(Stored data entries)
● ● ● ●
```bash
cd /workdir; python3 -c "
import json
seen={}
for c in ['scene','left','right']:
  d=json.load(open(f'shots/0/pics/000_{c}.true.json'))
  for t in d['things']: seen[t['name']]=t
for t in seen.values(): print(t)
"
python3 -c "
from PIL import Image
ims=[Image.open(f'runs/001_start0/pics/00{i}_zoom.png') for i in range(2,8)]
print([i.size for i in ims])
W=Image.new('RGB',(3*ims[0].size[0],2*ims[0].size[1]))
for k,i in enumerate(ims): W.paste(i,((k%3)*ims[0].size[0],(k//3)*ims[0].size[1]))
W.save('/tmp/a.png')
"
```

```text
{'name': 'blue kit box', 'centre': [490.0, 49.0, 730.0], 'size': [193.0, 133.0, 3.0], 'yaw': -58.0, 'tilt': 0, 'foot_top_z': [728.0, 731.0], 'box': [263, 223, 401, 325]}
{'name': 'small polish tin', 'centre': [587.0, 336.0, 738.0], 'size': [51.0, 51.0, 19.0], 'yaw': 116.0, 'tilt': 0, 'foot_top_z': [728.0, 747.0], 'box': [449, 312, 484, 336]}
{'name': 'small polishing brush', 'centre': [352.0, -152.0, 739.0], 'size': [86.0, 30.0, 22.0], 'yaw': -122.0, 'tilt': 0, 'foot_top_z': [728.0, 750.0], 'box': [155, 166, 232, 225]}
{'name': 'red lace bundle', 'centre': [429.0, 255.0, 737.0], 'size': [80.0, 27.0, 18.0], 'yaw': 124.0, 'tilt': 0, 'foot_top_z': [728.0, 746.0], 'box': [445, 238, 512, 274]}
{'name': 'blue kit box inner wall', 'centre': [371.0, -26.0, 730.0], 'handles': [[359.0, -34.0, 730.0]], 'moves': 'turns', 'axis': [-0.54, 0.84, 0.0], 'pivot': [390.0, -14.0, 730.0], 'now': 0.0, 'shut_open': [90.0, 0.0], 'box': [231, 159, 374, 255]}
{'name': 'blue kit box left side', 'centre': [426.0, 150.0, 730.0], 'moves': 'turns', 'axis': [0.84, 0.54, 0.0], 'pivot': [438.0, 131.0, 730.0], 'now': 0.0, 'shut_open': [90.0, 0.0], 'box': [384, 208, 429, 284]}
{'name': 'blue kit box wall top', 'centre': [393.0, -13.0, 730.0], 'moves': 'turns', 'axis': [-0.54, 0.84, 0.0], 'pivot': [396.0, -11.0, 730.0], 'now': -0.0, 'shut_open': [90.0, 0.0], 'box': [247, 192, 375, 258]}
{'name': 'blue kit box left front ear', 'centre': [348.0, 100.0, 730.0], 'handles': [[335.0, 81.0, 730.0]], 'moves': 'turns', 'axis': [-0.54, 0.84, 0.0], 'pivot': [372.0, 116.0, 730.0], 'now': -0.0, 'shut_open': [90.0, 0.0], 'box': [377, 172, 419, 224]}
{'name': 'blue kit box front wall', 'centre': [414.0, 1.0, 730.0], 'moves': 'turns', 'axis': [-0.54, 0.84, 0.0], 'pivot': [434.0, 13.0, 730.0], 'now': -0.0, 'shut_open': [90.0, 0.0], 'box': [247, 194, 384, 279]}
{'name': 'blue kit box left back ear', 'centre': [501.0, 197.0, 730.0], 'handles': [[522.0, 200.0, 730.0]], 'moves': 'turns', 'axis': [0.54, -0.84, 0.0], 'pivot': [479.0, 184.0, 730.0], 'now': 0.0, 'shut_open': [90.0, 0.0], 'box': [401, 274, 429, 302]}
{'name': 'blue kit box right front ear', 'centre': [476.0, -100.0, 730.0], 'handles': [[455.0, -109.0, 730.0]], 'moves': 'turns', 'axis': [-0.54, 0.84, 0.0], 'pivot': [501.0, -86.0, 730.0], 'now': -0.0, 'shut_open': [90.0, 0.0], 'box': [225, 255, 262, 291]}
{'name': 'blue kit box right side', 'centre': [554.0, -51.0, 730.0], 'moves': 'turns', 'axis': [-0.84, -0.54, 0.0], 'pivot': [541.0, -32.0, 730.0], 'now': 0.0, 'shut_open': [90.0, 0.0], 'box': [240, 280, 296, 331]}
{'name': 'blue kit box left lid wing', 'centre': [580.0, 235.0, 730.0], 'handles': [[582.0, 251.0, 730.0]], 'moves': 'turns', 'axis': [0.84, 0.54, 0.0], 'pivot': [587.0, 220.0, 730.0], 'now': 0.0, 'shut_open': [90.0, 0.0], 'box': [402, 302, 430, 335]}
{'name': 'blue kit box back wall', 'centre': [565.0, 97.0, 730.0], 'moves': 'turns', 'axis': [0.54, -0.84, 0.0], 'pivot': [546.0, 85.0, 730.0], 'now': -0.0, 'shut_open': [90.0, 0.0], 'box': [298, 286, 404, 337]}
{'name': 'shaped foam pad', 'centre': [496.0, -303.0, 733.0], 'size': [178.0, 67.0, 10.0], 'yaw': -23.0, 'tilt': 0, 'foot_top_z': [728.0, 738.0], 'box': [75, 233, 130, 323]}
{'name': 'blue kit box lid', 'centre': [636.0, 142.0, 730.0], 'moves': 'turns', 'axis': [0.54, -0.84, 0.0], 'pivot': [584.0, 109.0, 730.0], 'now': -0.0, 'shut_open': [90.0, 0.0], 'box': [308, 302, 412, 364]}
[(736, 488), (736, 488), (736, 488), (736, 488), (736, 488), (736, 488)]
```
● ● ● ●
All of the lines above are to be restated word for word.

```bash
cd /workdir; python3 -c "
import json
seen={}
for c in ['scene','left','right']:
  d=json.load(open(f'shots/0/pics/000_{c}.true.json'))
  for t in d['things']: seen[t['name']]=t
for t in seen.values(): print(t)
"
python3 -c "
from PIL import Image
ims=[Image.open(f'runs/001_start0/pics/00{i}_zoom.png') for i in range(2,8)]
print([i.size for i in ims])
W=Image.new('RGB',(3*ims[0].size[0],2*ims[0].size[1]))
for k,i in enumerate(ims): W.paste(i,((k%3)*ims[0].size[0],(k//3)*ims[0].size[1]))
W.save('/tmp/a.png')
"
```

```text
{'name': 'blue kit box', 'centre': [490.0, 49.0, 730.0], 'size': [193.0, 133.0, 3.0], 'yaw': -58.0, 'tilt': 0, 'foot_top_z': [728.0, 731.0], 'box': [263, 223, 401, 325]}
{'name': 'small polish tin', 'centre': [587.0, 336.0, 738.0], 'size': [51.0, 51.0, 19.0], 'yaw': 116.0, 'tilt': 0, 'foot_top_z': [728.0, 747.0], 'box': [449, 312, 484, 336]}
{'name': 'small polishing brush', 'centre': [352.0, -152.0, 739.0], 'size': [86.0, 30.0, 22.0], 'yaw': -122.0, 'tilt': 0, 'foot_top_z': [728.0, 750.0], 'box': [155, 166, 232, 225]}
{'name': 'red lace bundle', 'centre': [429.0, 255.0, 737.0], 'size': [80.0, 27.0, 18.0], 'yaw': 124.0, 'tilt': 0, 'foot_top_z': [728.0, 746.0], 'box': [445, 238, 512, 274]}
{'name': 'blue kit box inner wall', 'centre': [371.0, -26.0, 730.0], 'handles': [[359.0, -34.0, 730.0]], 'moves': 'turns', 'axis': [-0.54, 0.84, 0.0], 'pivot': [390.0, -14.0, 730.0], 'now': 0.0, 'shut_open': [90.0, 0.0], 'box': [231, 159, 374, 255]}
{'name': 'blue kit box left side', 'centre': [426.0, 150.0, 730.0], 'moves': 'turns', 'axis': [0.84, 0.54, 0.0], 'pivot': [438.0, 131.0, 730.0], 'now': 0.0, 'shut_open': [90.0, 0.0], 'box': [384, 208, 429, 284]}
{'name': 'blue kit box wall top', 'centre': [393.0, -13.0, 730.0], 'moves': 'turns', 'axis': [-0.54, 0.84, 0.0], 'pivot': [396.0, -11.0, 730.0], 'now': -0.0, 'shut_open': [90.0, 0.0], 'box': [247, 192, 375, 258]}
{'name': 'blue kit box left front ear', 'centre': [348.0, 100.0, 730.0], 'handles': [[335.0, 81.0, 730.0]], 'moves': 'turns', 'axis': [-0.54, 0.84, 0.0], 'pivot': [372.0, 116.0, 730.0], 'now': -0.0, 'shut_open': [90.0, 0.0], 'box': [377, 172, 419, 224]}
{'name': 'blue kit box front wall', 'centre': [414.0, 1.0, 730.0], 'moves': 'turns', 'axis': [-0.54, 0.84, 0.0], 'pivot': [434.0, 13.0, 730.0], 'now': -0.0, 'shut_open': [90.0, 0.0], 'box': [247, 194, 384, 279]}
{'name': 'blue kit box left back ear', 'centre': [501.0, 197.0, 730.0], 'handles': [[522.0, 200.0, 730.0]], 'moves': 'turns', 'axis': [0.54, -0.84, 0.0], 'pivot': [479.0, 184.0, 730.0], 'now': 0.0, 'shut_open': [90.0, 0.0], 'box': [401, 274, 429, 302]}
{'name': 'blue kit box right front ear', 'centre': [476.0, -100.0, 730.0], 'handles': [[455.0, -109.0, 730.0]], 'moves': 'turns', 'axis': [-0.54, 0.84, 0.0], 'pivot': [501.0, -86.0, 730.0], 'now': -0.0, 'shut_open': [90.0, 0.0], 'box': [225, 255, 262, 291]}
{'name': 'blue kit box right side', 'centre': [554.0, -51.0, 730.0], 'moves': 'turns', 'axis': [-0.84, -0.54, 0.0], 'pivot': [541.0, -32.0, 730.0], 'now': 0.0, 'shut_open': [90.0, 0.0], 'box': [240, 280, 296, 331]}
{'name': 'blue kit box left lid wing', 'centre': [580.0, 235.0, 730.0], 'handles': [[582.0, 251.0, 730.0]], 'moves': 'turns', 'axis': [0.84, 0.54, 0.0], 'pivot': [587.0, 220.0, 730.0], 'now': 0.0, 'shut_open': [90.0, 0.0], 'box': [402, 302, 430, 335]}
{'name': 'blue kit box back wall', 'centre': [565.0, 97.0, 730.0], 'moves': 'turns', 'axis': [0.54, -0.84, 0.0], 'pivot': [546.0, 85.0, 730.0], 'now': -0.0, 'shut_open': [90.0, 0.0], 'box': [298, 286, 404, 337]}
{'name': 'shaped foam pad', 'centre': [496.0, -303.0, 733.0], 'size': [178.0, 67.0, 10.0], 'yaw': -23.0, 'tilt': 0, 'foot_top_z': [728.0, 738.0], 'box': [75, 233, 130, 323]}
{'name': 'blue kit box lid', 'centre': [636.0, 142.0, 730.0], 'moves': 'turns', 'axis': [0.54, -0.84, 0.0], 'pivot': [584.0, 109.0, 730.0], 'now': -0.0, 'shut_open': [90.0, 0.0], 'box': [308, 302, 412, 364]}
[(736, 488), (736, 488), (736, 488), (736, 488), (736, 488), (736, 488)]
```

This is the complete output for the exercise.